如何使用urllib捕獲超時錯誤
[英]How to catch timeout error with urllib
問題描述
我正在嘗試嘗試,但python 3除外
我可以捕獲HTTPError(錯誤請求)和URLError(找不到主機/路由名稱)
但是我還沒趕上超時錯誤。
while True:
try:
f = urllib.request.urlretrieve(url,csvname)
except urllib.error.HTTPError as e: #
print(str(chl) + " Error:" + str(e))
continue
except urllib.error.URLError as e:
continue
except socket.timeout as e:
#I can't catch time out error here
continue
它返回這個。
如何防止腳本因超時錯誤而停止?
Traceback (most recent call last):
File "wisdom2.py", line 84, in <module>
f = urllib.request.urlretrieve(url,csvname)
File "/Users/whitebear/.pyenv/versions/3.4.6/lib/python3.4/urllib/request.py", line 186, in urlretrieve
with contextlib.closing(urlopen(url, data)) as fp:
File "/Users/whitebear/.pyenv/versions/3.4.6/lib/python3.4/urllib/request.py", line 161, in urlopen
return opener.open(url, data, timeout)
File "/Users/whitebear/.pyenv/versions/3.4.6/lib/python3.4/urllib/request.py", line 464, in open
response = self._open(req, data)
File "/Users/whitebear/.pyenv/versions/3.4.6/lib/python3.4/urllib/request.py", line 482, in _open
'_open', req)
File "/Users/whitebear/.pyenv/versions/3.4.6/lib/python3.4/urllib/request.py", line 442, in _call_chain
result = func(*args)
File "/Users/whitebear/.pyenv/versions/3.4.6/lib/python3.4/urllib/request.py", line 1211, in http_open
return self.do_open(http.client.HTTPConnection, req)

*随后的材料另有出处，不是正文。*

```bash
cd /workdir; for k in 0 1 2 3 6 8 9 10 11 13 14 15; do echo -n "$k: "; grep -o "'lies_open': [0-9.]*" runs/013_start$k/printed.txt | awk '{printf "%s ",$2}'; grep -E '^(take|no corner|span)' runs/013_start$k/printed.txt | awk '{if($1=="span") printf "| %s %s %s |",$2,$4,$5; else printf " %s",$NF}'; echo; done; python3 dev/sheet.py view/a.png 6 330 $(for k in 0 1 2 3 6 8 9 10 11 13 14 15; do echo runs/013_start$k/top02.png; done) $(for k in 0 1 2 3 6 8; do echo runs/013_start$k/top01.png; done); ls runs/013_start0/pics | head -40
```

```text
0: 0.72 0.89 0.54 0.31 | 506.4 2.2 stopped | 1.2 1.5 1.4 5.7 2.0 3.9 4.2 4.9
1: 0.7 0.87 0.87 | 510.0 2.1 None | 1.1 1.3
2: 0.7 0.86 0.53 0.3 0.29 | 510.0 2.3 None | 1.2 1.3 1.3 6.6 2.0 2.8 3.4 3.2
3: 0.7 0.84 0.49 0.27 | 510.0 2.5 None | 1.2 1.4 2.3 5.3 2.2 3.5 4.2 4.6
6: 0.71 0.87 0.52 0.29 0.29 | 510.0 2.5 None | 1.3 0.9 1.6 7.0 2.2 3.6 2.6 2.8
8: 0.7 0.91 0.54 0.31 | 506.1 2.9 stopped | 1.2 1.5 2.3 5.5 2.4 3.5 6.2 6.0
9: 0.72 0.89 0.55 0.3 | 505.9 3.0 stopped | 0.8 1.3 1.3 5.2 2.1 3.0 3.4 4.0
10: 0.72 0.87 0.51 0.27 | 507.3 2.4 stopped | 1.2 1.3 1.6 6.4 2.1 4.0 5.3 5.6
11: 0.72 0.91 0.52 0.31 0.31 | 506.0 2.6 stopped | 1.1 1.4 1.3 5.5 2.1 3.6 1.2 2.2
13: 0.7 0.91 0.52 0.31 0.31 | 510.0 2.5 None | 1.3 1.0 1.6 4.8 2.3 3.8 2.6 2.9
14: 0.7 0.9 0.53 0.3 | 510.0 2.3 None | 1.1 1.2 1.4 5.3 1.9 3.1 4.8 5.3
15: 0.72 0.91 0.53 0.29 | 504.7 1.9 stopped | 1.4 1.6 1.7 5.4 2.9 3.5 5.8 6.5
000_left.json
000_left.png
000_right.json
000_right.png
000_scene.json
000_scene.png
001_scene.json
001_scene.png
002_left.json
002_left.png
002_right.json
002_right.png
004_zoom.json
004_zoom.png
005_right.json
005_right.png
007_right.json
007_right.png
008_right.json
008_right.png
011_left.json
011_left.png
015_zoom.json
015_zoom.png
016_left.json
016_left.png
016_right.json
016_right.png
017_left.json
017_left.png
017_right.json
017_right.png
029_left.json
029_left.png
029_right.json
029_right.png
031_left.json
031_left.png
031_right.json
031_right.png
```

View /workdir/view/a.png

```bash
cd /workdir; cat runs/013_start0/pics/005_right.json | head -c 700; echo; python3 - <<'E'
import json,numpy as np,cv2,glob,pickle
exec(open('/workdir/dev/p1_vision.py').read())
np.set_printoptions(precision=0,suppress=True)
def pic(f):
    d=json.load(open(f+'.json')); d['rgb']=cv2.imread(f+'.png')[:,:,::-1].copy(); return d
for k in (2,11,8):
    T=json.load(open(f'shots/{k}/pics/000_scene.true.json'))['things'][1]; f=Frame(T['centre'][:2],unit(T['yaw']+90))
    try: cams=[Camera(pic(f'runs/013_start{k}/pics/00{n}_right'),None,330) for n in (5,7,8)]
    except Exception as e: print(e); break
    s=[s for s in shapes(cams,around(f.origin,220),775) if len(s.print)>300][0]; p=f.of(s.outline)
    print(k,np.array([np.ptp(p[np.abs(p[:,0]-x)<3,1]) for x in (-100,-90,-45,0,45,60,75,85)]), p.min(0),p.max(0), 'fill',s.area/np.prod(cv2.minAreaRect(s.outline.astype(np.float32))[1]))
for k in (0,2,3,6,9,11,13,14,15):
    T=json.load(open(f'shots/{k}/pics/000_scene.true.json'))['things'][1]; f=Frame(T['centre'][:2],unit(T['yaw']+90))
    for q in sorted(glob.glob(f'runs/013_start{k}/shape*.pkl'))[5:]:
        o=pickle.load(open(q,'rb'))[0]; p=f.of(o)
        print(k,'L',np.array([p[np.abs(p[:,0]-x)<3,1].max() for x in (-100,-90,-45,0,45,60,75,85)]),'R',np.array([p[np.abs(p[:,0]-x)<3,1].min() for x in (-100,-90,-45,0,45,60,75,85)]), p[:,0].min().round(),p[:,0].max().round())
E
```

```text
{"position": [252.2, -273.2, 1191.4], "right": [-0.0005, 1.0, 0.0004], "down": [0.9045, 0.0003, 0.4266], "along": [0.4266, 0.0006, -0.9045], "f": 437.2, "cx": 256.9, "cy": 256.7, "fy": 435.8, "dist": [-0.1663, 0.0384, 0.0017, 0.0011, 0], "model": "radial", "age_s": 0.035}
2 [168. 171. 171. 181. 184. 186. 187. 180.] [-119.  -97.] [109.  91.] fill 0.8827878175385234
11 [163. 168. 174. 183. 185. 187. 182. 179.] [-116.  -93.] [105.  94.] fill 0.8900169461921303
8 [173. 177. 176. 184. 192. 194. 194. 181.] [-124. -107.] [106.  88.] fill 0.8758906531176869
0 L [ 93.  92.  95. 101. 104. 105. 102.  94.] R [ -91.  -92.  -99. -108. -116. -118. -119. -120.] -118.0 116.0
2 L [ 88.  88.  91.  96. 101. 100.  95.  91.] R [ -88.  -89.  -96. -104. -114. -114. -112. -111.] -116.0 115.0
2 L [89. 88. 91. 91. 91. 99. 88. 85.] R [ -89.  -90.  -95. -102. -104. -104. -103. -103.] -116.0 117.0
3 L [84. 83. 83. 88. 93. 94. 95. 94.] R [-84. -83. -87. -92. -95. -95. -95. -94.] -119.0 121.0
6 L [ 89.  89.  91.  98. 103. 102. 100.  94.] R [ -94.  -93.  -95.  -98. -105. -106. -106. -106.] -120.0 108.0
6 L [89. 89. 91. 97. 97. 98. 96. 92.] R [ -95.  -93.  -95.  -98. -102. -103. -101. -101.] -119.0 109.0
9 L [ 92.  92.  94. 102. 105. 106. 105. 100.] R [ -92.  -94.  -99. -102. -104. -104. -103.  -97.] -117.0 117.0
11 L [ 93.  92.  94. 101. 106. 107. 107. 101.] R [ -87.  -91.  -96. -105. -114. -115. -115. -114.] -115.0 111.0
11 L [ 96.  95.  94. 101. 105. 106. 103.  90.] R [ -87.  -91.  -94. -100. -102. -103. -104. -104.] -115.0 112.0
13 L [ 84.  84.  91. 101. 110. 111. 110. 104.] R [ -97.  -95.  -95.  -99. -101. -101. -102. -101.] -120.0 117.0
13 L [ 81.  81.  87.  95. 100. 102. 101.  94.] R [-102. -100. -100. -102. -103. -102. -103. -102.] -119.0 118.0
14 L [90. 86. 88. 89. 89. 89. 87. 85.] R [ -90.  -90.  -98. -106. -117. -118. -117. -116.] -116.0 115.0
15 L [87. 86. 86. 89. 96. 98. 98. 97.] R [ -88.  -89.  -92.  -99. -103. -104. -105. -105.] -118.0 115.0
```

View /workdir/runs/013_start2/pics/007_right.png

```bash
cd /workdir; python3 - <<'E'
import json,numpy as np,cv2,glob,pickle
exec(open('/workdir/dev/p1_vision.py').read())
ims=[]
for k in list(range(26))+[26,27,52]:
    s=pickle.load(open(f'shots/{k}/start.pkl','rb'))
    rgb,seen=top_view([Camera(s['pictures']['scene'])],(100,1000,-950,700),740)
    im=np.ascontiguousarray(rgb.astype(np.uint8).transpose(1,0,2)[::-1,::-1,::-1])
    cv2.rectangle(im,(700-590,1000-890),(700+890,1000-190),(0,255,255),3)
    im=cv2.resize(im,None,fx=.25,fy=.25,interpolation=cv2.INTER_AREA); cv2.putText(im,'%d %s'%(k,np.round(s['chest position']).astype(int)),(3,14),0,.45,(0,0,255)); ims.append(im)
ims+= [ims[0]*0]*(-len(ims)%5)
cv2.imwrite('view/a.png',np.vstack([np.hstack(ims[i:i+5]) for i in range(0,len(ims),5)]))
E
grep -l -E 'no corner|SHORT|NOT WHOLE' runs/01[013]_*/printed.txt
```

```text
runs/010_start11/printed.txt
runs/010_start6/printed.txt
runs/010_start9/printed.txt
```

File "/Users/whitebear/.pyenv/versions/3.4.6/lib/python3.4/urllib/request.py", line 1186, in do_open
r = h.getresponse()
File "/Users/whitebear/.pyenv/versions/3.4.6/lib/python3.4/http/client.py", line 1227, in getresponse
response.begin()
File "/Users/whitebear/.pyenv/versions/3.4.6/lib/python3.4/http/client.py", line 386, in begin
version, status, reason = self._read_status()
File "/Users/whitebear/.pyenv/versions/3.4.6/lib/python3.4/http/client.py", line 348, in _read_status
line = str(self.fp.readline(_MAXLINE + 1), "iso-8859-1")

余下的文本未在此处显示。